She grabbed all the bedding that had scattered to the points of the compass, pulled her white fluffy bathrobe out of the closet, and went to the bathroom. The bedding, and her clothes, went into the laundry hamper, filling it. She managed to confirm, to her disgust, that all her bodily functions had let go in the night.
She let her underwear soak in the sink while she tried to shower off the filth. The hot shower was the best thing she'd felt in quite a long while.
November 22, 2011
Chapter Six – Part 4
The sky was just lightening by the time Chuck walked out on to the streets of Little Italy. He had gotten himself thoroughly lost within the boundaries of University Hospitals and Case Western Reserve University. In a way, that was good, since three minutes after he'd found his way out of the University Hospital ER building, cops were everywhere, looking for him. If he didn't know where he was going, the cops certainly didn't.
The only real touchy part was avoiding all the damn security cameras. That had meant no well‑lighted thoroughfares, and, consequently, no visibility on a overcast night. He'd nearly broken his ankle twice, running where he couldn't see. Eventually, after dodging cop‑cars with spotlights, and hiding in dumpsters, he had stumbled down to a set of train‑tracks and had followed them up to Little Italy.

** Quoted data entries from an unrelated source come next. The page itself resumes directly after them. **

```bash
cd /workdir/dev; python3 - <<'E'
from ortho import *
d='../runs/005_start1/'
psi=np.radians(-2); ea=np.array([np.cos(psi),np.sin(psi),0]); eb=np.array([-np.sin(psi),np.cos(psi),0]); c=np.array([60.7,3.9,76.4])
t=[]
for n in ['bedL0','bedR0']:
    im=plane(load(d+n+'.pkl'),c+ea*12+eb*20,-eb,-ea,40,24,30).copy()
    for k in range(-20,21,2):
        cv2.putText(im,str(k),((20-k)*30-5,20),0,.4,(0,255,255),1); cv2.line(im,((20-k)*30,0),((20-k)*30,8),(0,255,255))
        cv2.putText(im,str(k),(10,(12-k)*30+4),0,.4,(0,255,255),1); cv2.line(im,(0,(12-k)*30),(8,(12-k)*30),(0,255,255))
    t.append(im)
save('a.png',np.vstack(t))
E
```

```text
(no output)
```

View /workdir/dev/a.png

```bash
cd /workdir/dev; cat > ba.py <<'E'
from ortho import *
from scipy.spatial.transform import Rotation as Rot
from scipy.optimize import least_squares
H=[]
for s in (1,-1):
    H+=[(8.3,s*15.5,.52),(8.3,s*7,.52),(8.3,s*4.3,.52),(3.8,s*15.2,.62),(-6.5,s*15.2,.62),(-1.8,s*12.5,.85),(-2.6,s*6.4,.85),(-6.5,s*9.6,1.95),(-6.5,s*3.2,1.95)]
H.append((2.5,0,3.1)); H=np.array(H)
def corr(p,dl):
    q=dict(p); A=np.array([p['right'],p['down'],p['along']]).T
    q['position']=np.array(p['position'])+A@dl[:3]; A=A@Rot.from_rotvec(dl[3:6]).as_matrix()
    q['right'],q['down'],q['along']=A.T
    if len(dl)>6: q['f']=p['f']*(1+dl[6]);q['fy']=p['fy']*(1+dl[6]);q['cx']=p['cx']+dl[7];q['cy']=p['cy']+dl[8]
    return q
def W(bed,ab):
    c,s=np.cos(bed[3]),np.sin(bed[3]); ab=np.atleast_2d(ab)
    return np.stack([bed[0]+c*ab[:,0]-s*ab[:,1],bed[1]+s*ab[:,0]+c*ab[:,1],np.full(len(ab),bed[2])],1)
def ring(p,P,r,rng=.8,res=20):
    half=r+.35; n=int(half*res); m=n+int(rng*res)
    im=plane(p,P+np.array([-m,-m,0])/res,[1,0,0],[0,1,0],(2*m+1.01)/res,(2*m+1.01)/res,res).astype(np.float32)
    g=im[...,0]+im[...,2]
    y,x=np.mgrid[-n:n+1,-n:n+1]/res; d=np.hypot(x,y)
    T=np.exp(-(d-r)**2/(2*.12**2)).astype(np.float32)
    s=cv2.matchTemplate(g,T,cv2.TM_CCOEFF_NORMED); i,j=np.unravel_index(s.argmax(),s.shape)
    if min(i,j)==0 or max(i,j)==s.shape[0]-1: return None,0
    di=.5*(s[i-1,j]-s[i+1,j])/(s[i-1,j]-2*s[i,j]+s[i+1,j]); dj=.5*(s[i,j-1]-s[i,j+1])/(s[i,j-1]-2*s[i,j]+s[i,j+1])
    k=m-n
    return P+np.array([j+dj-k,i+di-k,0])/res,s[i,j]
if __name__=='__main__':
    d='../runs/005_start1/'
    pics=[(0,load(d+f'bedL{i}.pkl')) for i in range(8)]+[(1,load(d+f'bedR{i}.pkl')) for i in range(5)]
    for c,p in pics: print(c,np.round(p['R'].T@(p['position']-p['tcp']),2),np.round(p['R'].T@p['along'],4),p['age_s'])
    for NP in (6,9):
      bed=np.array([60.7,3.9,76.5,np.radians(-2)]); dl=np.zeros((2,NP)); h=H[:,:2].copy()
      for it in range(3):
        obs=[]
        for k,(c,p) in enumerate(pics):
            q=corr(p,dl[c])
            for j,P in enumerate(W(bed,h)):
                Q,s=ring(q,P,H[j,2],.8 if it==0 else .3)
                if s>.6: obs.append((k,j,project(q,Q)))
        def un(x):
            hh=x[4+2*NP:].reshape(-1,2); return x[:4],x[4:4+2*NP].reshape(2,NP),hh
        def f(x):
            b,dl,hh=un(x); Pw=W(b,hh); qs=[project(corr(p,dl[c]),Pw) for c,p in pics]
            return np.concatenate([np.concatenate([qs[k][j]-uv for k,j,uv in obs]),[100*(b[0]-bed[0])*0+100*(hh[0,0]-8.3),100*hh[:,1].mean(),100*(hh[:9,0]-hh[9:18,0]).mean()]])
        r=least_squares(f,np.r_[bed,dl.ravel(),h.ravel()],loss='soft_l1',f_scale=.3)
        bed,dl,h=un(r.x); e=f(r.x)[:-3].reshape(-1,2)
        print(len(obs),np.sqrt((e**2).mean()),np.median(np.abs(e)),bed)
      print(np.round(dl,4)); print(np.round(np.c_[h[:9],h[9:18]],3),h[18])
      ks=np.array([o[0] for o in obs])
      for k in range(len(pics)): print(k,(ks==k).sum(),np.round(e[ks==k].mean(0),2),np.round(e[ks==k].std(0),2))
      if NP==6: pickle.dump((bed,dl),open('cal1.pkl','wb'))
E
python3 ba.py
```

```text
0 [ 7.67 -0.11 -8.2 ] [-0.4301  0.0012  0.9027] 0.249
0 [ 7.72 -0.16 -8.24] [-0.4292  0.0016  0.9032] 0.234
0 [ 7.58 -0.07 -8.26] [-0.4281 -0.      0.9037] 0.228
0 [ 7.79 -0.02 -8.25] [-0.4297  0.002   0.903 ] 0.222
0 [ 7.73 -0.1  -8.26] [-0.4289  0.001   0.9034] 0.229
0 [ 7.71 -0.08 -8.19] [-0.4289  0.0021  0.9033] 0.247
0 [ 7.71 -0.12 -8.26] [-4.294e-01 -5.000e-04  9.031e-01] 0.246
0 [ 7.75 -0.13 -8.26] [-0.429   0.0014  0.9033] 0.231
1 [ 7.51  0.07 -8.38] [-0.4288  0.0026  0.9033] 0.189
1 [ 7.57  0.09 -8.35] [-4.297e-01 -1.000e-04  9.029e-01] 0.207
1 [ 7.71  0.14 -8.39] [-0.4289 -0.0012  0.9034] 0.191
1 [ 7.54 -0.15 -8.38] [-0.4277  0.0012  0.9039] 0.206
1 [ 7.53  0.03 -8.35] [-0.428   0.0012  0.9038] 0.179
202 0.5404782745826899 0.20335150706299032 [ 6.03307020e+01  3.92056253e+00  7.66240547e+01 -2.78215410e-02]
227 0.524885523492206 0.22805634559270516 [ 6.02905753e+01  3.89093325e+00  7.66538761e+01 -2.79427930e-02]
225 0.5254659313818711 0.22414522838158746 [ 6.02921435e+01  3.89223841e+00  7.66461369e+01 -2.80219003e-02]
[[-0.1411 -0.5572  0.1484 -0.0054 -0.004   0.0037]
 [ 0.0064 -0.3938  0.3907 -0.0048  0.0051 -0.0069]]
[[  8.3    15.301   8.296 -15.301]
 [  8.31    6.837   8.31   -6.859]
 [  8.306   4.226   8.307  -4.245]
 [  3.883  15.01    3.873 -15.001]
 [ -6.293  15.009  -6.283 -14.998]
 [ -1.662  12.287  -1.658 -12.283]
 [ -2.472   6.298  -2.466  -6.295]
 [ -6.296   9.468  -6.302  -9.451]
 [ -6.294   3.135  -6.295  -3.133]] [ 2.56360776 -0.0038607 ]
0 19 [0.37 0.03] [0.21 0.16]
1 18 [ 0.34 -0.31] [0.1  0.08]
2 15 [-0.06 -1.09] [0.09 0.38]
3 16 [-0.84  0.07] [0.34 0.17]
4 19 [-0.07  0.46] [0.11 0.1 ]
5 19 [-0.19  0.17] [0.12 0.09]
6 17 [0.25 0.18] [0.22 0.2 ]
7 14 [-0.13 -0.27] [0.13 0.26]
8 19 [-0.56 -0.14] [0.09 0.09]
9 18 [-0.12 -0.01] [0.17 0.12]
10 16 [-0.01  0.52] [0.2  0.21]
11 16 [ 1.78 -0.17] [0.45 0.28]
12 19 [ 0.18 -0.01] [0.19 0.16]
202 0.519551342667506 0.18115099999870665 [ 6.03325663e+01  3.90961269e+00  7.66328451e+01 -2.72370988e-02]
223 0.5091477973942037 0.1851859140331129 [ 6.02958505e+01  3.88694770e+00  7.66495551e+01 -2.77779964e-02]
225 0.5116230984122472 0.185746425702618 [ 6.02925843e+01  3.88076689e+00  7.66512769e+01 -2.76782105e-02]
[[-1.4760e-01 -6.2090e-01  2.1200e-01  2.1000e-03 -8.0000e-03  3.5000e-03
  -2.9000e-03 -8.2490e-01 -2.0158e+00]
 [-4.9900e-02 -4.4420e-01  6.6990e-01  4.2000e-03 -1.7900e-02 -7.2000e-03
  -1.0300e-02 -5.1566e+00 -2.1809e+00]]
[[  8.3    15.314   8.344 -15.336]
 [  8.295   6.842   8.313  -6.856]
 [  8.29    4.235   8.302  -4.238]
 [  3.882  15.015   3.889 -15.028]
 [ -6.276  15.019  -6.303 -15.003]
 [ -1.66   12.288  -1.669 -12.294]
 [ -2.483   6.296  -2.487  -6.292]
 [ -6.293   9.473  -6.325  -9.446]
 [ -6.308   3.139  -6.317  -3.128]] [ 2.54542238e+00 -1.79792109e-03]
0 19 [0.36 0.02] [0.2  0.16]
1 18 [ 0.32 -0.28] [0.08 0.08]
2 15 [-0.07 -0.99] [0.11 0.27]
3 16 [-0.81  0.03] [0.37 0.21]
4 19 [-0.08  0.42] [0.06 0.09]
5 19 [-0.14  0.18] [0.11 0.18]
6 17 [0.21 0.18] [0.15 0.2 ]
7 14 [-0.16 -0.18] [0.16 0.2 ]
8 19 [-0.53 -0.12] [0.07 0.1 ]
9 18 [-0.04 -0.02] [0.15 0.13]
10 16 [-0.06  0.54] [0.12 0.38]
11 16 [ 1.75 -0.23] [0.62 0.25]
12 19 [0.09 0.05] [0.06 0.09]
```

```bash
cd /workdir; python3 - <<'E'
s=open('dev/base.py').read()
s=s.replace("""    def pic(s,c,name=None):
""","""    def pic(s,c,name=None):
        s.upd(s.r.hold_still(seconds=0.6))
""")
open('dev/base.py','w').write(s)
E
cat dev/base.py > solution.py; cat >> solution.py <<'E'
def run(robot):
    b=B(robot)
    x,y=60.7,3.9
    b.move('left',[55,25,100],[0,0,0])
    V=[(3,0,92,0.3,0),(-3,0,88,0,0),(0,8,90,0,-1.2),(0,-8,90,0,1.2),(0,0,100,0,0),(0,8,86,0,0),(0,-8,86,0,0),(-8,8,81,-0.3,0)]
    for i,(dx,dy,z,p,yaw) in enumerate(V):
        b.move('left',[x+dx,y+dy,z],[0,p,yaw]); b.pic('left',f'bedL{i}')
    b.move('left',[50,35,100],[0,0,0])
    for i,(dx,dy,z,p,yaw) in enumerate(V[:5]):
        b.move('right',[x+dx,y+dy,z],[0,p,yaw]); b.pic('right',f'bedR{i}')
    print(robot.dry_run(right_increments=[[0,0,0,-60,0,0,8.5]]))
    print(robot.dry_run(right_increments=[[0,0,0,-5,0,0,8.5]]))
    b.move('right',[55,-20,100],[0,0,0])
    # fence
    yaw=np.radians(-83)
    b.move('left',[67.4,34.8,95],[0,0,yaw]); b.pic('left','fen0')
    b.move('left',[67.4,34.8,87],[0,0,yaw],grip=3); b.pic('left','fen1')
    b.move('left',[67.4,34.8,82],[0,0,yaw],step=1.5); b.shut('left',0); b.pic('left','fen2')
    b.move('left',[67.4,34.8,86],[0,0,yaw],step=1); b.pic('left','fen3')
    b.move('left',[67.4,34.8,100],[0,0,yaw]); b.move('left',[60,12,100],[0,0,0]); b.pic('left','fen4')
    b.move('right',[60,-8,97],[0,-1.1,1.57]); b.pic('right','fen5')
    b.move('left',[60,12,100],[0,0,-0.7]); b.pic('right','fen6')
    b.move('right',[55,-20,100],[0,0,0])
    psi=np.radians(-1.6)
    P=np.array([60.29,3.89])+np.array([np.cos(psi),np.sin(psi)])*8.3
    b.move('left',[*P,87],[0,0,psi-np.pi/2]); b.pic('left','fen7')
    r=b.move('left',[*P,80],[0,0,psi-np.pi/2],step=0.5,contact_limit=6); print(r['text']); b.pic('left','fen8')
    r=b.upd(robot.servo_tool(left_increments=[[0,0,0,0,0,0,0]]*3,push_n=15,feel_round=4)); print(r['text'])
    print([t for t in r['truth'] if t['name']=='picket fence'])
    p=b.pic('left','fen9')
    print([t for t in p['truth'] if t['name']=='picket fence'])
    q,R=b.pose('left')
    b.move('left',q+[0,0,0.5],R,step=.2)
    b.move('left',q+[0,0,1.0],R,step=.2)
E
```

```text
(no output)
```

Through the night he had managed to ditch the lab coat that he'd stolen from the doctor, as well as everything from the doctor's, the nurse's, and the cop's wallets, except for the cash. Chuck felt he was owed that much, since the hospital had taken his wallet, his knife and his keys, everything but the loose change in his pockets.
Everything else from the hospital was stashed in a plastic bag he'd found fluttering by the Food Co‑Op when he'd climbed down from the tracks. Even the gun was in the bag. With his bloody, shredded shirt, a gun in the belt or a pocket would be an invitation saying, "shoot me!"
All the shops down here were dark and closed at this time of night, except for a donut shop he passed. Fortunately, no cops.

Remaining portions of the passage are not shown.